Wednesday, November 30, 2011

Google, Finn and Twain

 

When logging on to Google today, the above image appeared at the Google home page.  Google changes its logo periodically to reflect current events and anniversaries.  Placing the cursor over the image reveals the significance of the logo, in this case Mark Twain’s 176th birthday.

Some trivia:

Mark Twain;s boyhood home in Hannibal, Missouri, is now a Mark Twain museum.  Tom Sawyer's legendary boyhood fence borders the property:


 
First edition book cover, 1885
Unlike Twain’s previous work, The Adventures of Tom Sawyer, Adventures of Huckleberry Finn does not have the “The” at the beginning of the title.  This has led to speculation that whilst Tom Sawyer’s adventures were complete, further books were to come about Huckleberry Finn.  Huck’s book ends with his stating that he intends to head West.



The manuscript of Huckleberry Finn was the  first typewritten manuscript delivered to a printer.
 

While there is no doubt that Twain was attacking racism in his humanising of the character of the slave Jim, by exposing the fallacies of the racist assumptions used to justify racism at the time, and in Huck’s standing by Jim no matter what the consequence, there have been arguments that Twain fell short of the mark (no pun intended).  It is argued that the depiction of Jim continues the stereotyped image of the time and that the minstrel style comedy is at Jim’s expense. 
 

In 1955 CBS presented a televised version of the book.  To avoid the controversial racist tactics it simply changed some details:  there was no mention of slavery and Jim was played by a white boy.
 

The debate continues as to whether the book is racist or anti-racist.  That, plus the continued use of the word “nigger”, have caused libraries to remove the book from its shelves and school boards to remove it from study curricula.
  
A 2011 edition of the book has replaced the word “nigger” with “slave” so as to keep it available for study and general reading.  The book also drops the word “Injun”. 

Twain was born Samuel Langhorne Clemens bu adopted the name Mark Twain for his writing career.  The name comes from the days of his being a paddle steamer pilot.  When depth soundings were taken by dropping a weight attached to a rope into the water, the person checking the depth, the river boatman, called out various reports according to the depth.  These, with their meanings indicated, included the following:
Mark One:  one fathom, approximately 2 metres, above the lead weight.
Quarter One:  2.5 metres above the weight
Half One: 3 metres above the weight
Mark Twain:  two fathoms, approximately 4 metres, above the weight.
The call "Mark Twain” represented safe water.
Mark Twain, aged 15
Aged 72 in 1907
 

Twain said in 1909:
"I came in with Halley’s Comet in 1835. It is coming again next year, and I expect to go out with it.
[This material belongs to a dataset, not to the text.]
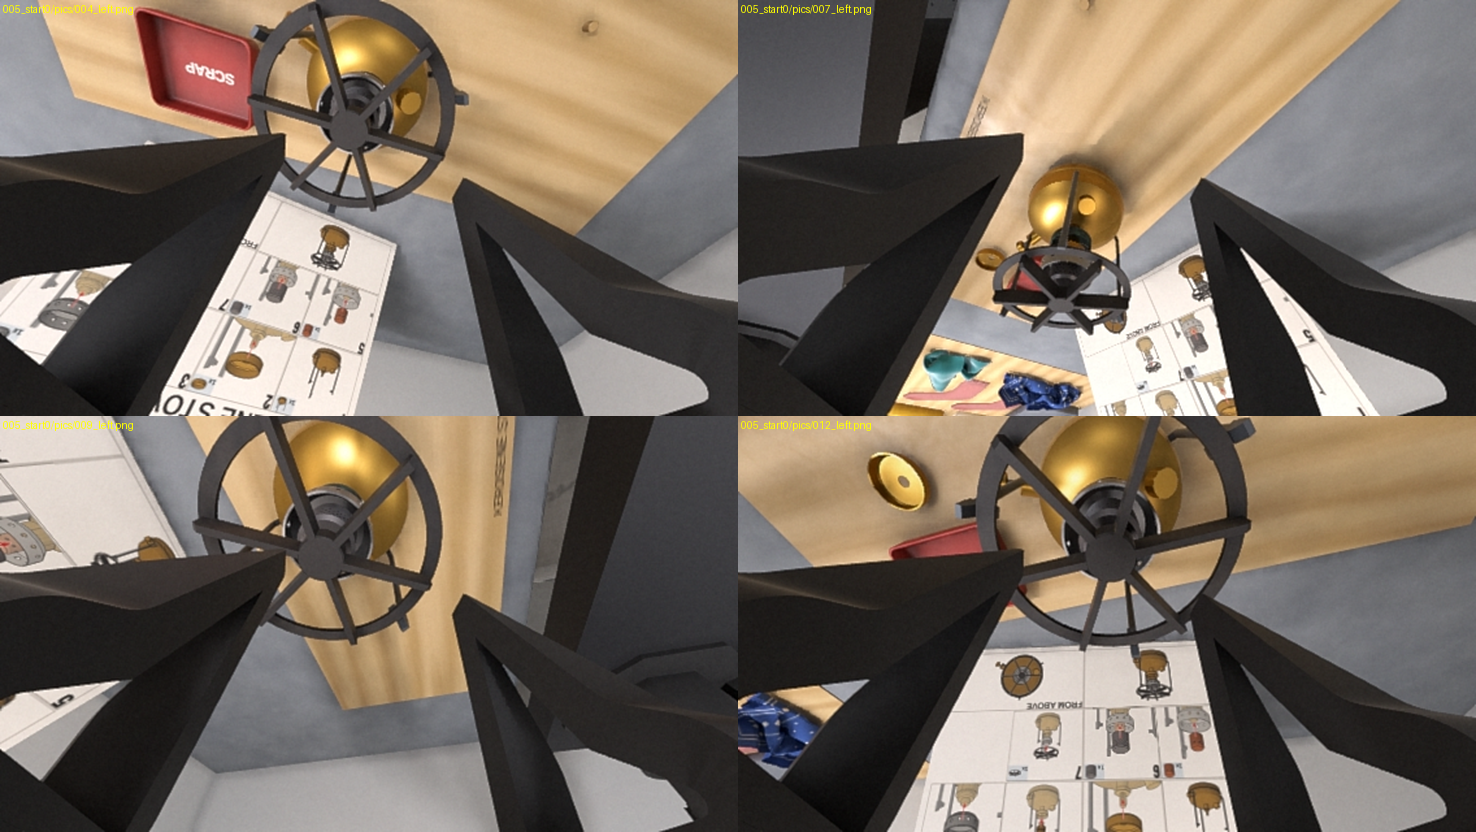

It will be the greatest disappointment of my life if I don't go out with Halley's Comet. The Almighty has said, no doubt: 'Now here are these two unaccountable freaks; they came in together, they must go out together.' "
He died of  heart attack on 21 April 1910, the day after Halley’s Comet passed closest to the Earth in its 75-76 year cycle.
 
"All modern American literature comes from one book by Mark Twain called, Adventures of Huckleberry Finn."
-     Ernest Hemingway
 
Bonus item:
Larry Page and Sergey Brin, who developed Google,  originally nicknamed their new search engine "BackRub", because the system checked backlinks to estimate the importance of a site.  Whereas conventional search engines ranked results by counting how many times the search terms appeared on the page, the Page and Brinn’s concept analysed the relationships between websites.  Eventually, they changed the name to Google, originating from a misspelling of the word “googol”, being the number one followed by one hundred zeros. This was picked to signify that the search engine provided large quantities of information for people. 

The word has become so well known that it is now a verb, to google meaning to search for information on the internet.